Sa voix grave prononçant mon prénom me fait frissonner de la tête aux pieds. Et il l'a dit avec tant de douceur qu'une vague de chaleur s'est répandue en moi. Je me souviens du moment où j'ai réalisé que j'ai... que j'avais... que j'ai... bref, des sentiments pour lui. Est-ce que ses sentiments sont réels ou était-ce un mensonge ? Et est-ce que j'ai vraiment envie de savoir la vérité ?

- Je suis là parce qu'on m'y a forcé, dis-je sur un ton froid. Je n'ai ni envie de te voir, ni envie de te parler. Mais je fais une exception pour cette fois parce que j'ai besoin d'avoir des explications.

Dire qu'il y a à peine un jour, j'appréciais sa compagnie, me sentant en sécurité près de lui, et il me disait que c'était réciproque tout en m'embrassant. Et voilà que sa présence me répugne presque ou en tout cas, qu'elle me transperce douloureusement le cœur. J'ai l'impression que notre relation d'antan date d'il y a des années alors que cela ne fait que quelques heures.
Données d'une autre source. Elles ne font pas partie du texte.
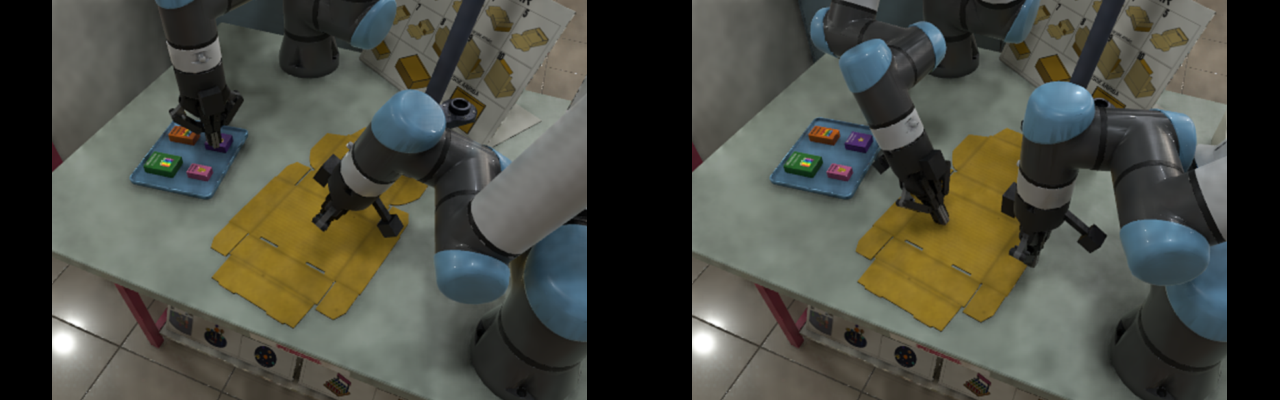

Quelques heures... tant de choses ont changé en si peu de temps que j'en ai le vertige.

Devant moi, Mathéo ne me quitte pas des yeux. Je n'arrive pas à déchiffrer son regard, ce qui me rend mal à l'aise.

- Que veux-tu savoir ?

- Tout.

Mathéo soupire et s'adosse à nouveau contre l'arbre.

- C'est... c'est dur à expliquer.

Je croise les bras.

- Il y a déjà peu de chance que je te pardonne ce que tu as fait mais si tu ne m'expliques pas, il n'y en aura aucune.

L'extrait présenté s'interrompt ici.